Dalian revives plan to relocate PetroChina refinery

  • Market: Crude oil, Oil products
  • 21/10/21

China's Dalian municipal government is reviving a plan to relocate state-controlled PetroChina's biggest plant, the 410,000 b/d Dalian Petrochemical refinery, away from Dalian city in northeast Liaoning province. But the long-mooted plan faces financial and potential regulatory hurdles and may increase petrochemical competition in the region.

Dalian has one of the highest refining capacity among Chinese cities and is where PetroChina's 200,000 b/d Wepec refinery is also located. The local government has long considered this to be a safety hazard as the city becomes more built-up and has been pushing for Dalian Petrochemical to relocate since 2009. The refinery itself has been plagued by poor safety records over the years.

The local government is proposing for the plant to be relocated to the nearby Xizhong island, one of a group of islands located at the tip of the Liaodong Peninsula in the Bohai sea. The Dalian Changxing Island Economic and Technological Development Zone, which includes the Changxing, Xizhong, Fengming, Jiaoliu and Luotuo islands, is floating the idea of developing the area into a mega integrated refining and petrochemical base. Changxing island, which includes Xizhong and is already home to private-sector Hengli Petrochemical's 400,000 b/d refinery, belongs to one of seven industrial bases approved by Beijing to develop refining projects.

As part of the relocation plan for Dalian Petrochemical, the local government is prepared to grant PetroChina land rights to build a 400,000 b/d refinery in two phases, which is to be integrated with up to 2.4mn t/yr of steam cracking capacity in two phases, as well as other units on Xizhong island. It hopes that PetroChina will start construction as soon as next year and complete the project by 2024.

The oil giant, which has balked at the plan because of its potential high costs, has not confirmed a timeline or scale for the project. But it started drafting a pre-feasibility study recently, indicating that the plan is likely to move ahead, a company source said.

PetroChina wants to expand its petrochemical exposure and relocating to a bigger area may give it the flexibility to install more units and achieve higher downstream integration. The new plant is likely to have a lower oil product yield than less-integrated refineries. But cost is a major hurdle. The local government has not said if it will subsidise the project, something PetroChina is still lobbying for.

PetroChina's refining and chemical budget of 38bn yuan ($5.9bn) this year, up by 74pc from 2020, includes construction of its only greenfield 400,000 b/d Jieyang refinery in Guangdong province, which is expected to come on stream next year.

But new refining projects are facing more scrutiny from the ecology and environment ministry, which has stepped up checks this year. These have revealed pollution violations by the oil sector, including refineries, prompting the ministry to issue warnings and fines.

Beijing has also tightened scrutiny on energy intensity this year. Under the country's goal of achieving peak carbon emissions before 2030 and carbon neutrality by 2060, Beijing has vowed to clamp down on high-energy intensity and high-emission projects with a so-called dual-control strategy to curb energy consumption and intensity, which has partly contributed to widespread power supply shortages since last month.

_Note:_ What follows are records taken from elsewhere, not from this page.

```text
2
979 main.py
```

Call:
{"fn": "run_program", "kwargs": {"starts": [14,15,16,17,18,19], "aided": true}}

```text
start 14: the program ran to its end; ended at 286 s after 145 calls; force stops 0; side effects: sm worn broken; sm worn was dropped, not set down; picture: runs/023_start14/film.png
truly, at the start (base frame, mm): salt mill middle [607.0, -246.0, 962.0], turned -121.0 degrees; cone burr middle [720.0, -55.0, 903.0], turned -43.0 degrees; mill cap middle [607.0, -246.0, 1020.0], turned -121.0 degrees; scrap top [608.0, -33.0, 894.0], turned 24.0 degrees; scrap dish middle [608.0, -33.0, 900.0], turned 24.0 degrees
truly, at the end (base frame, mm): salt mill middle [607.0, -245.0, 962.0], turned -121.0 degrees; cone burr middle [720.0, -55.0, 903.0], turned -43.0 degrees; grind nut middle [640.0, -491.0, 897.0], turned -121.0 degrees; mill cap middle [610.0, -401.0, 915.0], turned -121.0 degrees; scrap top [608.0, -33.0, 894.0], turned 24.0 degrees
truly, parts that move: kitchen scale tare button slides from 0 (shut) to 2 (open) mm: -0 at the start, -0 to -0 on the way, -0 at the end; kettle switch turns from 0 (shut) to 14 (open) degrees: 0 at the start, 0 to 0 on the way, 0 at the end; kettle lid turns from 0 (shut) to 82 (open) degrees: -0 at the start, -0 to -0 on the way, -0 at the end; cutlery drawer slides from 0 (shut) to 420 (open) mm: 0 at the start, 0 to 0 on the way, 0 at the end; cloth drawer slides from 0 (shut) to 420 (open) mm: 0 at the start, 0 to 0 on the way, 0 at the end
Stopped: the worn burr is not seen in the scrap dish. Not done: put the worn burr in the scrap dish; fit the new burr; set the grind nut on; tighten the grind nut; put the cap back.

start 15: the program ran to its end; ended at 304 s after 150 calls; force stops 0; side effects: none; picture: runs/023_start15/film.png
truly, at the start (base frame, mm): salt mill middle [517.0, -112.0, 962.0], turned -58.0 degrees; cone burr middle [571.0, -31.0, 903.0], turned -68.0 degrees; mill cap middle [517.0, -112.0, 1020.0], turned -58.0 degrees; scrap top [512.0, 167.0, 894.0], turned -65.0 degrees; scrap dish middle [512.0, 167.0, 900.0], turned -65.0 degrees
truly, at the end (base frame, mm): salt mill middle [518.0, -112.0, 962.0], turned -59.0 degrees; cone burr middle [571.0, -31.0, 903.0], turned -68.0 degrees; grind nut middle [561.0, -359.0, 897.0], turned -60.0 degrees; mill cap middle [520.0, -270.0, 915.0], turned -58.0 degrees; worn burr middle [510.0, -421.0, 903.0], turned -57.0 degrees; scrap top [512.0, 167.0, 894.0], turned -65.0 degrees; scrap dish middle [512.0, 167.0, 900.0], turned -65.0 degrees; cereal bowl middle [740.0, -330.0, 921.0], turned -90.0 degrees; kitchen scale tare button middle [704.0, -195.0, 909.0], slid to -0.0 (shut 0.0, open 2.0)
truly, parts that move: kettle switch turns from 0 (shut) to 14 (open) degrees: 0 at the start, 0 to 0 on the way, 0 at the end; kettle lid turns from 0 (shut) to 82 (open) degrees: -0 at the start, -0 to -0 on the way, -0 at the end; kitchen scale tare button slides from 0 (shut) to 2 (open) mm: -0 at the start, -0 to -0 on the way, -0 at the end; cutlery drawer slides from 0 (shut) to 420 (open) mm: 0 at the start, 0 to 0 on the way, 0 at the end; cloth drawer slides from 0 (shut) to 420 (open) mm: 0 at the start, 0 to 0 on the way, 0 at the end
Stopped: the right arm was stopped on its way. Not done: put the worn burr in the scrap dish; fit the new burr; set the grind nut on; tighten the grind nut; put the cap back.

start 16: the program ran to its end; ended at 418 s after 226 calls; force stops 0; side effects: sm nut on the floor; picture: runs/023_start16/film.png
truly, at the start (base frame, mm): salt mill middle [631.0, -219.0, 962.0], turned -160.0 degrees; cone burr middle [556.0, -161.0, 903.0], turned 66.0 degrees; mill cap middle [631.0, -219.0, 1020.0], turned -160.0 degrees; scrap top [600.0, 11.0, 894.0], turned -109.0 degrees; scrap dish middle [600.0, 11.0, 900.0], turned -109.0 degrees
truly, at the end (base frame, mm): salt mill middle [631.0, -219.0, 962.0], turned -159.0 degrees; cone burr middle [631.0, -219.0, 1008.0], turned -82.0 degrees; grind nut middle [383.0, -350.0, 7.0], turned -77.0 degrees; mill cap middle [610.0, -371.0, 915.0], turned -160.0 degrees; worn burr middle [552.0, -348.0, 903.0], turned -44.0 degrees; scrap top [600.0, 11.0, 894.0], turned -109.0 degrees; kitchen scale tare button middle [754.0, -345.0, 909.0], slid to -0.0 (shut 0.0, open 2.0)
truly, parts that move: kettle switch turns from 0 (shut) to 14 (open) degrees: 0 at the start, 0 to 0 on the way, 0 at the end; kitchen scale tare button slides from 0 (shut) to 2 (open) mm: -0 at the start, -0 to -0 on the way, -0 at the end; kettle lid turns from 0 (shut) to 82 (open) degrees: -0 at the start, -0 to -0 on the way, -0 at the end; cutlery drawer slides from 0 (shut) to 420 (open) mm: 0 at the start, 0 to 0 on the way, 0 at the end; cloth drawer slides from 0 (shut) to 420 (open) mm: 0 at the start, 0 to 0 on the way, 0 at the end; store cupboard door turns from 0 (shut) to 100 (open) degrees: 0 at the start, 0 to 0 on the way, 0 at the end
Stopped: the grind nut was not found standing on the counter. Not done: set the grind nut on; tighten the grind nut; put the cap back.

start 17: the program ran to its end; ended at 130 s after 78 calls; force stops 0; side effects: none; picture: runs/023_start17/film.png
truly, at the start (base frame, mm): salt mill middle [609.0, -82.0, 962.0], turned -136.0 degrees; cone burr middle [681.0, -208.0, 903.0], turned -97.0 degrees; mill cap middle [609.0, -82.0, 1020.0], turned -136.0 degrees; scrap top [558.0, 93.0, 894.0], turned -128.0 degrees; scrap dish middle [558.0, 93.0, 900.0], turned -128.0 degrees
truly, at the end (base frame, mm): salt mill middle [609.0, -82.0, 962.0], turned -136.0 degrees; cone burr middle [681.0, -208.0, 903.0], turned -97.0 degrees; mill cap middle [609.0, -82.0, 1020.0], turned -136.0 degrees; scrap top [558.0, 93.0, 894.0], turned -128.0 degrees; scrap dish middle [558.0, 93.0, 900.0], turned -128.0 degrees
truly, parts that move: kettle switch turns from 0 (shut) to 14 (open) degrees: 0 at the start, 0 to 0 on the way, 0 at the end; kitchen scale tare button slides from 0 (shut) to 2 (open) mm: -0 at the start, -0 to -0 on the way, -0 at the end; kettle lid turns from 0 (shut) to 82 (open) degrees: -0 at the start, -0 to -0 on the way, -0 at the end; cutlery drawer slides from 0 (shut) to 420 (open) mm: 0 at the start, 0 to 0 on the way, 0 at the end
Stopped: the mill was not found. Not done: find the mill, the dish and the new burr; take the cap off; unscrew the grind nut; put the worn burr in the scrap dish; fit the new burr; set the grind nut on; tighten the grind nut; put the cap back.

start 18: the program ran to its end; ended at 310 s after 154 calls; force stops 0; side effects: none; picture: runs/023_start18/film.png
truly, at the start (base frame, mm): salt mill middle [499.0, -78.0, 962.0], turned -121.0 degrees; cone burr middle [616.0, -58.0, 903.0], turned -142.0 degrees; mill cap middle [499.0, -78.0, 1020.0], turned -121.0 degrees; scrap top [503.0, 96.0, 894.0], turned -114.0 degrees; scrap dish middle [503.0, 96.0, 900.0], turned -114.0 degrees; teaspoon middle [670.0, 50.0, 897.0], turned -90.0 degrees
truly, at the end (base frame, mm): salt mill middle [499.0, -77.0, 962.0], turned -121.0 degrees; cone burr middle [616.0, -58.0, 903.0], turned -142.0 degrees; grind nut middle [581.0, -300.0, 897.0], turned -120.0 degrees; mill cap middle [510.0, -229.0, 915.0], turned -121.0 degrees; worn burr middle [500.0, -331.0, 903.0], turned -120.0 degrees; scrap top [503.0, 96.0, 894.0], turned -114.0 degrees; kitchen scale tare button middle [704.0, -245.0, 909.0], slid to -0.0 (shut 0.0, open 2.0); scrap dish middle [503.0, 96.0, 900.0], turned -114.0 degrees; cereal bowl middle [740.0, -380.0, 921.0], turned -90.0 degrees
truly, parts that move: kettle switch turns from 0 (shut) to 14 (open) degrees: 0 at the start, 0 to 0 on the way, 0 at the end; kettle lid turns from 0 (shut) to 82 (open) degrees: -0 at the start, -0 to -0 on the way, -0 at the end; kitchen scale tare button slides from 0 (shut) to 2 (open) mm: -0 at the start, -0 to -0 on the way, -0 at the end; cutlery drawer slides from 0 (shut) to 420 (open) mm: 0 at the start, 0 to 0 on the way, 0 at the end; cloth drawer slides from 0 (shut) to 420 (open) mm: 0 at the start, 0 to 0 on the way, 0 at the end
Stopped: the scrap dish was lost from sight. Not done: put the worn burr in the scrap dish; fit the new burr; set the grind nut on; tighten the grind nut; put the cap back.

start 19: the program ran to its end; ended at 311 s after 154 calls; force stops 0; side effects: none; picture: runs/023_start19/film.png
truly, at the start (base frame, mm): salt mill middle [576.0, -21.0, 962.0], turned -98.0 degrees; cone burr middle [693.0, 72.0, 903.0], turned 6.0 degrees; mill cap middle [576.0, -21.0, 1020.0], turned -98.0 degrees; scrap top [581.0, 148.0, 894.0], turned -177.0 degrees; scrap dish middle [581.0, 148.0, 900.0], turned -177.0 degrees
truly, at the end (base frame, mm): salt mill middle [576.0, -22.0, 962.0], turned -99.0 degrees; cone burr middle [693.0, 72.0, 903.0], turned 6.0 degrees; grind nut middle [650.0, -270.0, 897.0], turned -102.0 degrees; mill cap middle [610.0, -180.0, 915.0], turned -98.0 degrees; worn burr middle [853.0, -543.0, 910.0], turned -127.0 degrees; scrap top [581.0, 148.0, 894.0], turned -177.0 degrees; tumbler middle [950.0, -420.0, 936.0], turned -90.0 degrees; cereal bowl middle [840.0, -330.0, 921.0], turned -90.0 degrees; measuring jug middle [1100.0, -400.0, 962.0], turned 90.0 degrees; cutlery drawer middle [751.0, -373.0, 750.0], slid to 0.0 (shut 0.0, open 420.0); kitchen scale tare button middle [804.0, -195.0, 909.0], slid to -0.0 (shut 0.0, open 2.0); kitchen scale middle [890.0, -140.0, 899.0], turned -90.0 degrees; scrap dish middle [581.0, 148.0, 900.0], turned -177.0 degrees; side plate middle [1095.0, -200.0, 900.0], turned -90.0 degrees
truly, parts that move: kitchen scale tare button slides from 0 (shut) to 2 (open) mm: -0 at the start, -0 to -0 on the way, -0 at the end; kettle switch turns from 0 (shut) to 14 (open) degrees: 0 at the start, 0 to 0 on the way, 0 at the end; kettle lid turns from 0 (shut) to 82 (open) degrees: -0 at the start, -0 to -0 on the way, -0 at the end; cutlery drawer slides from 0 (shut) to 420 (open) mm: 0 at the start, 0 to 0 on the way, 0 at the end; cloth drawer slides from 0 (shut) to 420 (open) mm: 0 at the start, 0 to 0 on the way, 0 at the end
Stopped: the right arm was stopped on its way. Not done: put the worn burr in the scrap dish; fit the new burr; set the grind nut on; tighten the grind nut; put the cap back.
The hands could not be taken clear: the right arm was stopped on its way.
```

The Guangdong branch of China's National Energy Administration revoked energy intensity approvals for state-controlled energy firm Sinopec earlier this year to add secondary units and petrochemical capacity at its Maoming, Guangdong refinery because of energy intensity concerns. The 470,000 b/d Maoming refinery had applied to build new units such as a 3mn t/yr catalytic cracker and alkylation and MTBE units, as well as expand a 1mn t/yr steam cracker to 1.64mn t/yr.

Some major refinery projects, including those under construction, may now have to redo their energy intensity reports because of the government's dual-control energy policy, according to an official from a government-linked industry association.